Vava is in a new room, a MUCH bigger one. One of the walls is practically filled with cards already, and there are a whole bunch of cool balloons in there. Vava got a great framed picture from King and Jan today of a lot of the family, taken at Priest Lake sometime in the past, and Vava had me put it up on a shelf where she can see it easily.

As you may already have heard from Joan's e-mail, there weren't any results yet from Tuesday's biopsy. The doctor came by while I was there, and explained that "no news was good news" with this biopsy so far -- if they had gotten an early anomalous result, that would have said they were on the wrong track. They do expect to get conclusive results of the biopsy tomorrow, and that should indicate the next steps in treatment.

Marty arrived with some fried chicken, and afterwards Vava was going to be allowed (we hoped) to go in the wheelchair outside of the ward (which is STILL quarantined) to visit with some of her friends from school.

That's it for now. Oh, Vava and I discovered a mutual interest in trying to solve WHERE'S WALDO books. It's definitely a handicap to have 59-yr-old eyes. I'll probably get in to visit her tomorrow morning, but might not be able to post anything until late tomorrow night.

Peace to all --Denny

Welcome to Vava's Village

This blog is dedicated to Vava: a smart, beautiful, strong-willed, sparky, hilarious, genuine, and loving girl who needs our care and support as she faces the challenge of a serious illness. Her parents, Marty and Ki, also need the support of their family and caring community of friends. The goal of this blog and the calendar at left is to keep people informed without the need to send out or track group e-mails, and to organize support for them using the shared calendar function. I'm Joanie, Marty's sister, Ki's sister-in-law, and Vava's aunt. I'm not an experienced blogger but this looks pretty straightforward. The responsibility will be on all of us to check the blog for updates on Vava's diagnosis, treatment progress, and family support needs, and to post our own support tasks on the calendar according to family requests

E.g., a family post might tell us they would like to have dinners brought to the hospital while Vava is in-patient. Ellen signs up to bring dinner for 3 Mondays in a row. Everyone can see this so Rose signs up for 3 Wednesdays during those same weeks. Also posted is a request to bring Vava's schoolwork (gosh, Vava would just love this). Ani signs up to do this every Thursday. Another friend signs up for Mondays.

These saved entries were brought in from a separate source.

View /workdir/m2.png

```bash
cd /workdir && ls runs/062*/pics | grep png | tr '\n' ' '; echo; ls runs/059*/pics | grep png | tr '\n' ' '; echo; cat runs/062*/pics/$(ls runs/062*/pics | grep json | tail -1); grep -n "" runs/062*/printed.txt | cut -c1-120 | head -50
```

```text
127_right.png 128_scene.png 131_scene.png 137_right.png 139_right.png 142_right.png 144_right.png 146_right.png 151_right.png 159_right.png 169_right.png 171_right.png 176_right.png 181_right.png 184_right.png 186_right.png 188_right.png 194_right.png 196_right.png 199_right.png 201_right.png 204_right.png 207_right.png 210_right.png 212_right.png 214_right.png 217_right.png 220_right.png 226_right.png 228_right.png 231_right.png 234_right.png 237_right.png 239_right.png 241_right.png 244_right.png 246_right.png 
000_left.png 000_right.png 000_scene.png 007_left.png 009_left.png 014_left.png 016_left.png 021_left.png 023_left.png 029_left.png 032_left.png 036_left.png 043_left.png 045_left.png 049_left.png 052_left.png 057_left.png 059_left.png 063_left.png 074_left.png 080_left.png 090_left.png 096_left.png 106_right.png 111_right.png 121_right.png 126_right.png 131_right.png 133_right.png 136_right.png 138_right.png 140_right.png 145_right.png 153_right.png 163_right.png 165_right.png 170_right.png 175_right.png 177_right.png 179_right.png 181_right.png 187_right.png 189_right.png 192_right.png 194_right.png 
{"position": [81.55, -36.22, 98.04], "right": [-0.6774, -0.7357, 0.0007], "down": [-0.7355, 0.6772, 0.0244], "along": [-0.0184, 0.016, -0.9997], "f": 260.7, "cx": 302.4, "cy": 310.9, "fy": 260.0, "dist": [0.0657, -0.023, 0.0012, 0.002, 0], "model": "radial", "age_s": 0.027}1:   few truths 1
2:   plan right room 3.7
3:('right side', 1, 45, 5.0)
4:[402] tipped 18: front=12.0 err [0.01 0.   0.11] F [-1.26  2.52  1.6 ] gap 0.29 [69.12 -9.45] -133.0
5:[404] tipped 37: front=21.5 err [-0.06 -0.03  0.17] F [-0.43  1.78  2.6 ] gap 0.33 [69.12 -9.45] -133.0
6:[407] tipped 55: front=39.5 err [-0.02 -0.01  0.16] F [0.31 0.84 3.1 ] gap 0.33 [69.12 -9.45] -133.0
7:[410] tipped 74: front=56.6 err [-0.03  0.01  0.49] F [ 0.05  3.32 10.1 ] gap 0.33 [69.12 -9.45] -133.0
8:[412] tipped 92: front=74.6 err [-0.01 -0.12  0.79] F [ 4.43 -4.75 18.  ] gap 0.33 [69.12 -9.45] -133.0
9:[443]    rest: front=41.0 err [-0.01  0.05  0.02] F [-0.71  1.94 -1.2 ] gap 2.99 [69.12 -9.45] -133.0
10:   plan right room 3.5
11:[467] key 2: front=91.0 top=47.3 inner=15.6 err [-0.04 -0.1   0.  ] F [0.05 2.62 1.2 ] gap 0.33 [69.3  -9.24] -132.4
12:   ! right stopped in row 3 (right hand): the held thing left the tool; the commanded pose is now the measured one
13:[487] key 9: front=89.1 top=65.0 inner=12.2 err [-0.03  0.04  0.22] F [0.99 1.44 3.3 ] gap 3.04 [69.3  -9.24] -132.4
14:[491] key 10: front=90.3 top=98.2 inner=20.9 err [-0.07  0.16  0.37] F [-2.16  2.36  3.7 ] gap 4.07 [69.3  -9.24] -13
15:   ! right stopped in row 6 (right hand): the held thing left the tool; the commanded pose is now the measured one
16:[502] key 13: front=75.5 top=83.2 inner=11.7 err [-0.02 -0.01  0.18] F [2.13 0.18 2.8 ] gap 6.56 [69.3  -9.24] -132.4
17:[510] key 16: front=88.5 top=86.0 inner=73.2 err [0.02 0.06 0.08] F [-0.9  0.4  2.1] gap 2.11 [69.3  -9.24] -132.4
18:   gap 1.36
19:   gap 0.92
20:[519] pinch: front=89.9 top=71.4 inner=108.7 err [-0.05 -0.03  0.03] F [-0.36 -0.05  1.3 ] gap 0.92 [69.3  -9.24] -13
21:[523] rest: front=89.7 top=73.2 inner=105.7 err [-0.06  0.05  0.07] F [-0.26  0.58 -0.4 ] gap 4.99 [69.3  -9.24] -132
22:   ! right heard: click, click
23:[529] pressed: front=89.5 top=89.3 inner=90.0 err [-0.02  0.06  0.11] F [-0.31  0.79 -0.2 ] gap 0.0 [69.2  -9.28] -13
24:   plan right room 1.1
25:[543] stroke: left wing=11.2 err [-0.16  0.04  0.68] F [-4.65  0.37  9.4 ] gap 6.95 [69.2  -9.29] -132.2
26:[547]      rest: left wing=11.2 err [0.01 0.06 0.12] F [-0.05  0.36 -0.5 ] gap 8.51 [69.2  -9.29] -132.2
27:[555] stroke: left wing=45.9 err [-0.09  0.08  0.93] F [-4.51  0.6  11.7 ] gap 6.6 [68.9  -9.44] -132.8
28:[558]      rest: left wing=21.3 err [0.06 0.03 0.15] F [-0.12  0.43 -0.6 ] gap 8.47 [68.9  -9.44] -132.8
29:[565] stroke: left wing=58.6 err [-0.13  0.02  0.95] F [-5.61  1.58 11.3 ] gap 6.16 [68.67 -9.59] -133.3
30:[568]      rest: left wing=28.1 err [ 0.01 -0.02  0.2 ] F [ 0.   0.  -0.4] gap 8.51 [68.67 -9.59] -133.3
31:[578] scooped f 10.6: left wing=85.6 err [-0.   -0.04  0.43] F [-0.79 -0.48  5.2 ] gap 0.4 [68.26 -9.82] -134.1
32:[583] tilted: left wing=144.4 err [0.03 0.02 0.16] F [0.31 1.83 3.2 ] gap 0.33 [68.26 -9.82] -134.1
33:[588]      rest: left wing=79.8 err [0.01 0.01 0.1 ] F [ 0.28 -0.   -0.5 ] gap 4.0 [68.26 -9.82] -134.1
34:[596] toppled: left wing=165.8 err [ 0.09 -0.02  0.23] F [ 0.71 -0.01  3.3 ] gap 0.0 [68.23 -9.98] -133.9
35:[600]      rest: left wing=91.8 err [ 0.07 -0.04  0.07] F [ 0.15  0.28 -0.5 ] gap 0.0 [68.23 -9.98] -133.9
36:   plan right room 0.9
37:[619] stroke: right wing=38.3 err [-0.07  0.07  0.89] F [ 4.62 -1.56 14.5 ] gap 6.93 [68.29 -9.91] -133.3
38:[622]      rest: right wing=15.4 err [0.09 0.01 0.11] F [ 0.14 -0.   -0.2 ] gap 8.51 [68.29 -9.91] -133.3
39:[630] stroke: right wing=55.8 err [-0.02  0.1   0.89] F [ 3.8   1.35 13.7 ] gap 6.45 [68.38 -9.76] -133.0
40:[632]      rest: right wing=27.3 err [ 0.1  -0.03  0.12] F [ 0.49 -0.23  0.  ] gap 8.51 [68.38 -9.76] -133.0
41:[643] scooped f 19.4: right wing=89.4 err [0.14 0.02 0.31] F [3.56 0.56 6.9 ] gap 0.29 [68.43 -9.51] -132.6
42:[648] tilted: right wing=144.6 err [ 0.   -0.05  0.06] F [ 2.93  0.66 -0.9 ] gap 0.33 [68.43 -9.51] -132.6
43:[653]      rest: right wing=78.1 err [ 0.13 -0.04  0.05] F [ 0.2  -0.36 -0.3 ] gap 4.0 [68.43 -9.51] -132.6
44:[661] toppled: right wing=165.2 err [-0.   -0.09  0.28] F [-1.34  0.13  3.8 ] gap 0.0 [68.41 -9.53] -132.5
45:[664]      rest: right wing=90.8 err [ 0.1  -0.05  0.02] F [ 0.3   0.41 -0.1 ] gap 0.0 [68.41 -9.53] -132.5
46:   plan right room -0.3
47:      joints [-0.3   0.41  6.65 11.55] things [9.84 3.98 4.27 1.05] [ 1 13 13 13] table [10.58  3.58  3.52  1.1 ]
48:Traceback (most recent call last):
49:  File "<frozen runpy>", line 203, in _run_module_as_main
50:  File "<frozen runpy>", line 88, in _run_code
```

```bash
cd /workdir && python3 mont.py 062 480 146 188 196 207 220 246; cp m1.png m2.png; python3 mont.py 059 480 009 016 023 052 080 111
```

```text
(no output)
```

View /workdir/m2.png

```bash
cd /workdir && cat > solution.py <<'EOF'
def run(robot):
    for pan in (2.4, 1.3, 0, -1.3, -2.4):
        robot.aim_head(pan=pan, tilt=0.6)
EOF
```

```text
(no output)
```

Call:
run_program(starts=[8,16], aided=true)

If you want me to add something to the blog functionality (maybe you think there are other area merchants I should add to the "gift card ideas" list on the left), just send me an e-mail at jduffell@cfchildren.org

I am not going to explain the facts of Vava's illness in this post; I'll leave that to Marty and Ki who are in daily and direct contact with Vava's medical team.

Because this blog is semi-public, I'd like to keep last names off for the sake of privacy and security.

That's it for now. Let's see how this system works, and when all else fails, let's just hold hands and remember how much we love each other.